The 1998 Goodwill Games, held in Seattle, USA, were especially remembered by those who attended synchronized swimming and witnessed a real "revolution" in the pool. After all, one of the participants in a species considered 100% female was the man Bill May, who performed in a duet with Christina Lam. Even if this heroic synchronized mixed did not win a gold medal, it undoubtedly made it into the history of big-time sports.
Swimming from across the ocean
Synchronized swimming recently celebrated the 70th anniversary of its modern name. It arose at the start of the 20th century somewhere in Australia. Or in Canada. And largely thanks to the desire of some local swimmers to express themselves and their beauty in a special way. In addition to water, overseas girls, apparently, adored dancing and rhythmic gymnastics, which was not so popular in those years. In one pool. Like gymnasts, they reacted negatively to the presence of men nearby, preferring to call their type of swimming exclusively female.
The Olympic debut of synchronized swimming took place in 1984 in Los Angeles, where the USSR national team did not come. Therefore, it is unnecessary to be surprised that it was the North American swimmer who became the pioneer. By the way, May could not achieve more than winning silver in unofficial competitions. How he failed to get to the Olympics. More precisely, Bill was not allowed there, and now he successfully performs in various water shows. May's example, by the way, turned out to be "contagious": men's synchronized teams were also formed in Germany, France, the Czech Republic and Japan.
The best synchronized athlete in the USA-1998 and 1999 Bill May became the winner of the open championships in France and Switzerland. And in 2009 he took part in the water show of Olympic champions Maria Kiseleva and Olga Brusnikina “The Lost World”.
Wait, who floats, show a man's passport
But why are male athletes not allowed into the competition pool? After all, for example, in figure skating and sports dancing, their partners are quite comfortable. There is no answer to this long-standing question. But many agree that there is no place for men in the most beautiful of water sports. The audience does not need either solo performances of young people or synchronous ones.
Male fans are especially tough on a possible innovation. The homophobic stereotypes of modern society, unfortunately, are so strong that men who seek to compete with young ladies in the beauty of the performance of essentially dancing figures, it, not particularly striving for evidence, prefers to accuse men of non-traditional sexual orientation. Like, these guys are not behaving like men. Maybe they just envy? Skeptics are not even confused by the obvious fact that homosexuals usually prefer representatives of a much more brutal species. From a popular point of view. And they certainly do not dream of young girls as sports partners.
Trapped in stereotypes
This opinion is based on the categorical assertion that synchronized swimming is not just a very elegant, but also a feminine sport. The main role in it is assigned not to muscles, especially male ones, but to technique. And the price here is not brute physical strength, but a combination of flexibility, coordination, a sense of rhythm, sophistication, grace, plasticity, artistry. Something that can only beautify a real girl. And what natural men, even after many years of training, will never achieve. Stereotypes and patterns …
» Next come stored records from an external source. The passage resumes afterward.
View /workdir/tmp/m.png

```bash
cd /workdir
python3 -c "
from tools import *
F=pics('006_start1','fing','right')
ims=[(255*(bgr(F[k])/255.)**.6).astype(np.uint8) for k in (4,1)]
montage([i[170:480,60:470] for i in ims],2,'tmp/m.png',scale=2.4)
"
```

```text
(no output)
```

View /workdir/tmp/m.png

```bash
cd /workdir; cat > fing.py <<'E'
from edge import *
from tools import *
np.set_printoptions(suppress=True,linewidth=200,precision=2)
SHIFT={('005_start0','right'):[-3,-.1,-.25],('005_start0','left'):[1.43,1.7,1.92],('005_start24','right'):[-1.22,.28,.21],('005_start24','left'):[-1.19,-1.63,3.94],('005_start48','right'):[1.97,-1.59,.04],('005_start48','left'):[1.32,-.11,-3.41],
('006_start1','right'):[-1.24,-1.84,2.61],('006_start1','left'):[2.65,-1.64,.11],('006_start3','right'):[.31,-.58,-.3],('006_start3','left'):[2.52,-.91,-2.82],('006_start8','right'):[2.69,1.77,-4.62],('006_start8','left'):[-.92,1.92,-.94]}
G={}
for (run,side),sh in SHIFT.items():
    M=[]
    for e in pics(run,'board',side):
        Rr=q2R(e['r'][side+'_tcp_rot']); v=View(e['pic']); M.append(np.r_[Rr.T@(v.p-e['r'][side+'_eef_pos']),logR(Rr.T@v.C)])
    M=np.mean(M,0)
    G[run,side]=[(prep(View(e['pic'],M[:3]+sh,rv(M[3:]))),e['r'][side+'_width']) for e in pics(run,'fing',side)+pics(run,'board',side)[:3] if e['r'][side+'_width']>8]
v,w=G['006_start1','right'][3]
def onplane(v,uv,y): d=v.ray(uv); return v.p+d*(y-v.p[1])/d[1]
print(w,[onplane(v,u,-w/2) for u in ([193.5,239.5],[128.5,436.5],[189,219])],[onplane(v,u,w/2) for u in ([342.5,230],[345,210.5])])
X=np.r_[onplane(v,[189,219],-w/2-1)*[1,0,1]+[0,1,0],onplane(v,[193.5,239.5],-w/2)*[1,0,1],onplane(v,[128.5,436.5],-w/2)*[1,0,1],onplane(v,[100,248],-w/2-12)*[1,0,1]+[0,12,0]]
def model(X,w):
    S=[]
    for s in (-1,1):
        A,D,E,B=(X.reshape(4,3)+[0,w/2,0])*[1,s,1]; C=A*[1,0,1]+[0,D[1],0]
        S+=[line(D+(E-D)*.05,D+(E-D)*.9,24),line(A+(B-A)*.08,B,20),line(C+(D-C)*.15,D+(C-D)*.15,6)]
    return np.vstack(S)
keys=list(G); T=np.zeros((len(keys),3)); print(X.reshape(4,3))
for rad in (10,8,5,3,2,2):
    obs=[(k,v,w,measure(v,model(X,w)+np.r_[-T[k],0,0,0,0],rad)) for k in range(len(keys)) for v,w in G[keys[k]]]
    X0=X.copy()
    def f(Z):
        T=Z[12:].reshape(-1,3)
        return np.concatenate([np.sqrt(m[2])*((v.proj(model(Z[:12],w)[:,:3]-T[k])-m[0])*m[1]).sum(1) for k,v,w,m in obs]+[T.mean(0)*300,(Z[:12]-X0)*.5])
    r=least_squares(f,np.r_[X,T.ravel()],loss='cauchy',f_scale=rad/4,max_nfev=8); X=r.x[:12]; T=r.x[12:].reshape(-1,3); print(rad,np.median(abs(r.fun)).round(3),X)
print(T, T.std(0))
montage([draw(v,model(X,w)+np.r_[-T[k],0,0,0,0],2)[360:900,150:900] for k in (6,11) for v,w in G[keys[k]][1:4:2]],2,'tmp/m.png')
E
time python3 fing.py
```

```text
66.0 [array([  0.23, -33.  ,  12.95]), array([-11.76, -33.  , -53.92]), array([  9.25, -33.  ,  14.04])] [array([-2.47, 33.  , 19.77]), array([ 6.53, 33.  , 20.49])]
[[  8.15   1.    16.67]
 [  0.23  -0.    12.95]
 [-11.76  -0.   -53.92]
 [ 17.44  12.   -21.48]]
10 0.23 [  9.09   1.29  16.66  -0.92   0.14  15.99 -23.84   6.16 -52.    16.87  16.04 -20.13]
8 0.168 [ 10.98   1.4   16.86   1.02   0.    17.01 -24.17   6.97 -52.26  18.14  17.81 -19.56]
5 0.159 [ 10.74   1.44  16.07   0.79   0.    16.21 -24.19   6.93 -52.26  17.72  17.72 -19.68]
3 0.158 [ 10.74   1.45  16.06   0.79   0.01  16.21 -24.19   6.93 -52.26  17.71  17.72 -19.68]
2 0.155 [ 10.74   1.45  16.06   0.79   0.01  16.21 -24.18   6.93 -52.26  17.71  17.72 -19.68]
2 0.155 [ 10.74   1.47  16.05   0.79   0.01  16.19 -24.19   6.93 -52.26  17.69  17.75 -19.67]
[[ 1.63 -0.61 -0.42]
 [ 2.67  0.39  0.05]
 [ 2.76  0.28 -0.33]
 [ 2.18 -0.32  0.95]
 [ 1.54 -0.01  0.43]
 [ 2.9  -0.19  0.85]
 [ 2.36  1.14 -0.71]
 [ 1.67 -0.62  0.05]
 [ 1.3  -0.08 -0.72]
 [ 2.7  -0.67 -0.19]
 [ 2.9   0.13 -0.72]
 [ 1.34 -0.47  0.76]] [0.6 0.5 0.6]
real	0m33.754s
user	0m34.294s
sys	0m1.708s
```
However, the girls themselves are far from enthusiastic about the idea of competing with young people. They allow only one, and even more, theoretical version, when a mixed duo competes with the same. And not like it happened in Seattle-98, where a pair of Lam-May were arguing for gold with two girls. They will have too unequal chances, and in both directions. After all, a man is obviously stronger, but a woman is much more flexible.
The first Russian to seriously take up synchronized swimming was 15-year-old Petersburger Alexander Maltsev. But all that he managed to achieve, being engaged in the pool from the age of six, was to perform in the solo program of the national championship.
In FINA veritas
Officials from the International Federation (FINA) are clearly not striving for innovations. Perhaps because the appearance of male athletes is fraught with additional problems for them. For example, a complete change in the rules and principles of refereeing. And it will probably take away some "zest". It is not a big secret that the stands of the swimming pools, where the synchronized swimmers' competitions are held, are often filled with amateurs who have bought tickets, looking out from under the water of beautiful female legs and arms.